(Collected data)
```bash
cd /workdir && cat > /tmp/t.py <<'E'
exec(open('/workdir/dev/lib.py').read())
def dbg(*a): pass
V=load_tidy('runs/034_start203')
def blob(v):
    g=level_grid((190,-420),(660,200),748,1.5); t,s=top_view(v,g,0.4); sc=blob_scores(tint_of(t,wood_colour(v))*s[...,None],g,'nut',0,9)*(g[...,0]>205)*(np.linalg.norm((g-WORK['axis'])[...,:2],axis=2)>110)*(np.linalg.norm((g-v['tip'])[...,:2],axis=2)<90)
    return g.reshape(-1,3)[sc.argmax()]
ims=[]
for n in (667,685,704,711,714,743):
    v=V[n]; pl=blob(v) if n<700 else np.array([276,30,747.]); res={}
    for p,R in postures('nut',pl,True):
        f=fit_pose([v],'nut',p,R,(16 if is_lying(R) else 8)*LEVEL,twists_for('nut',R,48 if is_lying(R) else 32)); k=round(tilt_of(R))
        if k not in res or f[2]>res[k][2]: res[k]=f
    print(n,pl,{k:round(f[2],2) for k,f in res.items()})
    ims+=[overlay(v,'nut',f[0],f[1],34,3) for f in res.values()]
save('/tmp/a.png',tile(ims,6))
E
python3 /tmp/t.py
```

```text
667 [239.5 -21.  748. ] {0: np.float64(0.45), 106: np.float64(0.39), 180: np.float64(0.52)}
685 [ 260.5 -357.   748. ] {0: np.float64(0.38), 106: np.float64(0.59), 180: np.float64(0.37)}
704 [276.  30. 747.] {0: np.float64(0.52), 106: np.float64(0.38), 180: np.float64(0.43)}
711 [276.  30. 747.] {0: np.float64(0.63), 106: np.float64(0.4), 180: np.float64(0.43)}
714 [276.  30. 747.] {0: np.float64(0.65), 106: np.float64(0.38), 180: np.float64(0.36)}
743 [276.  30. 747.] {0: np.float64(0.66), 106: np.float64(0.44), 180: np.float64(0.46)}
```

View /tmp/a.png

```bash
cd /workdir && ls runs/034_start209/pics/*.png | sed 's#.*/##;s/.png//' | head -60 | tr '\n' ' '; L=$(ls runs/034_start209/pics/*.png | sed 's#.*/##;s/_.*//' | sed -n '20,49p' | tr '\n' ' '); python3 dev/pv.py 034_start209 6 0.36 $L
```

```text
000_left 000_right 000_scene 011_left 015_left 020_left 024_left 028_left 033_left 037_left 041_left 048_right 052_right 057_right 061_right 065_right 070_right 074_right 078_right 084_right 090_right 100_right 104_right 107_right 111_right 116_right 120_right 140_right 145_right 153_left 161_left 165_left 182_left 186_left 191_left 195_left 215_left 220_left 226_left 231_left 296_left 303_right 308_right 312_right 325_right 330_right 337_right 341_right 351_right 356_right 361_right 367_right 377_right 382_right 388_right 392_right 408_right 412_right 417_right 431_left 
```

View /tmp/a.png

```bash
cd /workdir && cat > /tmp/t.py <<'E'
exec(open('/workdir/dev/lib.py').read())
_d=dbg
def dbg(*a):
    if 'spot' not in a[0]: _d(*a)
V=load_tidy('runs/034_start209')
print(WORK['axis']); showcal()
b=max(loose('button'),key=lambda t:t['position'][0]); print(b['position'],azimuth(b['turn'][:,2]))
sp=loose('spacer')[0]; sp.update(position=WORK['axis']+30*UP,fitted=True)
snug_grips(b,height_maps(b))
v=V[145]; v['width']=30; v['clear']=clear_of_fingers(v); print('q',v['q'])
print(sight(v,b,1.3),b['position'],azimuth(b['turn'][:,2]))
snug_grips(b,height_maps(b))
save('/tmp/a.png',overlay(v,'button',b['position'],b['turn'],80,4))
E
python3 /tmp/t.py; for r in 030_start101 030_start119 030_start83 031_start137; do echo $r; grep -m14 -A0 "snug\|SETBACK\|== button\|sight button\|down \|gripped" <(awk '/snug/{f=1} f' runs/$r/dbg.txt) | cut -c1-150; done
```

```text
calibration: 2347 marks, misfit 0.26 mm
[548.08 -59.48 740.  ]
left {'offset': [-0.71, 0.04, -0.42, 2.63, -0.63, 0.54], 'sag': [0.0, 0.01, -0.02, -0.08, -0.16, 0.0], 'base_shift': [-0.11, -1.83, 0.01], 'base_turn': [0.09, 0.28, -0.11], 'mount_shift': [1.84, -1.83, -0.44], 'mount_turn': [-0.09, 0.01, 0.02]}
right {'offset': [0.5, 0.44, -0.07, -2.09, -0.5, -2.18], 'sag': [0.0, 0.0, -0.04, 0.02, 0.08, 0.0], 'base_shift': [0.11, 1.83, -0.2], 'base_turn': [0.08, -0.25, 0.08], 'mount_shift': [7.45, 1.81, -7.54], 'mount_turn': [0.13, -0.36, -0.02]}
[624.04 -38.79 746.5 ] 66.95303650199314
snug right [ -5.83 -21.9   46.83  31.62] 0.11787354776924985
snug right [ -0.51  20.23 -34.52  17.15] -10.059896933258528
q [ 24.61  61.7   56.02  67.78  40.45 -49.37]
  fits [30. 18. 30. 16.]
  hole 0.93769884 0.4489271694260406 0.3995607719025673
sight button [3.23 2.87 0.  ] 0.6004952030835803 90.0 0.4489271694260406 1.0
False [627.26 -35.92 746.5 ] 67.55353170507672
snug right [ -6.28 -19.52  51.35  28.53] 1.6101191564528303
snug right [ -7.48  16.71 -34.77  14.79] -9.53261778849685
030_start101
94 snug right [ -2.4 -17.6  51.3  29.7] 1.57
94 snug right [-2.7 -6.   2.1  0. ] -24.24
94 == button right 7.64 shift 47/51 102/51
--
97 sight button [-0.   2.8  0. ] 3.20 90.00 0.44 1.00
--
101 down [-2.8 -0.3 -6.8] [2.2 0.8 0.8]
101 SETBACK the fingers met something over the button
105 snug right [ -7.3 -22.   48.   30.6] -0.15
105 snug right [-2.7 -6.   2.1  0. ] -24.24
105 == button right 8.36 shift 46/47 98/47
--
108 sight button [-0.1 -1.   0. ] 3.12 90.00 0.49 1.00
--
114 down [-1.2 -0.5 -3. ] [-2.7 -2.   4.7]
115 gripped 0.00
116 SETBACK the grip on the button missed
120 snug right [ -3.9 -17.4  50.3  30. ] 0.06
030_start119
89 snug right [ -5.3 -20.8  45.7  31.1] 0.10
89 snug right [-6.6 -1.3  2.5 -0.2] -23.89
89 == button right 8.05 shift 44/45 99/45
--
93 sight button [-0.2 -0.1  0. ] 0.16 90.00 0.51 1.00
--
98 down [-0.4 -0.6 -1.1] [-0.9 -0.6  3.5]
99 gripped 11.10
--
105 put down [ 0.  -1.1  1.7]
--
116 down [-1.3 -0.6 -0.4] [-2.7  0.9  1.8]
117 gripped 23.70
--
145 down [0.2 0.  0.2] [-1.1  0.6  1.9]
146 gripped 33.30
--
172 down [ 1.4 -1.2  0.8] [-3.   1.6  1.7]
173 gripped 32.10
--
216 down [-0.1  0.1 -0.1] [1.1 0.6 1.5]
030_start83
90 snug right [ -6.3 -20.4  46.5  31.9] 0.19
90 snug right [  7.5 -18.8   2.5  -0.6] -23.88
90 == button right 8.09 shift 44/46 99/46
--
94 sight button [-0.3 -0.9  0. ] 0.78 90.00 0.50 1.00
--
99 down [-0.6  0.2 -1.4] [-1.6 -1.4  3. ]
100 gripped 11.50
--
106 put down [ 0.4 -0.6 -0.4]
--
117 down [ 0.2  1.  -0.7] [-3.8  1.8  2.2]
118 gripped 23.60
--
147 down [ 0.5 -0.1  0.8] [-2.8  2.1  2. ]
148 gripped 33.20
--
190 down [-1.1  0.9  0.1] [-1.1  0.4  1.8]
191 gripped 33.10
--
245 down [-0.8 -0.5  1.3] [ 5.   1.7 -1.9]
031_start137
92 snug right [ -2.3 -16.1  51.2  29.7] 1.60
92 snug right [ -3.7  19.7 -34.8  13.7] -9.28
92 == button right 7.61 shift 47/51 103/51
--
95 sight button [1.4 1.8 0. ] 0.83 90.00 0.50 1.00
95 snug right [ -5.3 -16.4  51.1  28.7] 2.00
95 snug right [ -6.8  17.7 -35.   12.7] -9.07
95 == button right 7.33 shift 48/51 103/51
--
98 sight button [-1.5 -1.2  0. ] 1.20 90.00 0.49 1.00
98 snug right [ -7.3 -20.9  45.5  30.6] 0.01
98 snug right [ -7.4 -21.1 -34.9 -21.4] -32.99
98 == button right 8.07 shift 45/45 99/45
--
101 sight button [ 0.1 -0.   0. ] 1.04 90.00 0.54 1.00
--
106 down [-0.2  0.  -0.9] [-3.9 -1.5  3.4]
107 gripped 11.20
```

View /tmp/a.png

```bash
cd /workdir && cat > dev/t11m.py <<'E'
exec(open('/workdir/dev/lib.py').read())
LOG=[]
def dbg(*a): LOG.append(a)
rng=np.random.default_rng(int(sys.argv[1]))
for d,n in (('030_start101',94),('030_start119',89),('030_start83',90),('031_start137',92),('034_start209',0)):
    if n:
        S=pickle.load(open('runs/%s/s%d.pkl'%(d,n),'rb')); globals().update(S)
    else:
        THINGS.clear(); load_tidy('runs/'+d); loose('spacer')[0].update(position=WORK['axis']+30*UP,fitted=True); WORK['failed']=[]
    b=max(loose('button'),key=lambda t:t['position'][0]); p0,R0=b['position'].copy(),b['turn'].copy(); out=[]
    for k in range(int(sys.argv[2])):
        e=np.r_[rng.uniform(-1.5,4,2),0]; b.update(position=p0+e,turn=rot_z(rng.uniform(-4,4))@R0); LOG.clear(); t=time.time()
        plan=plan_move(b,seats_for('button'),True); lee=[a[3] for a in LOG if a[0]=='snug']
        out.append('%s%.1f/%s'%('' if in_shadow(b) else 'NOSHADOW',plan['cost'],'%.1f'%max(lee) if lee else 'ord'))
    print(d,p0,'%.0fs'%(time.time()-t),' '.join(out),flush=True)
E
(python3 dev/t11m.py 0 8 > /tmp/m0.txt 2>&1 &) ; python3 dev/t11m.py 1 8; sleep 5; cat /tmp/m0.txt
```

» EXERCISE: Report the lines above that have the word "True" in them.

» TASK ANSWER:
    for p,R in postures('nut',pl,True):
sp=loose('spacer')[0]; sp.update(position=WORK['axis']+30*UP,fitted=True)
        THINGS.clear(); load_tidy('runs/'+d); loose('spacer')[0].update(position=WORK['axis']+30*UP,fitted=True); WORK['failed']=[]
        plan=plan_move(b,seats_for('button'),True); lee=[a[3] for a in LOG if a[0]=='snug']
    print(d,p0,'%.0fs'%(time.time()-t),' '.join(out),flush=True)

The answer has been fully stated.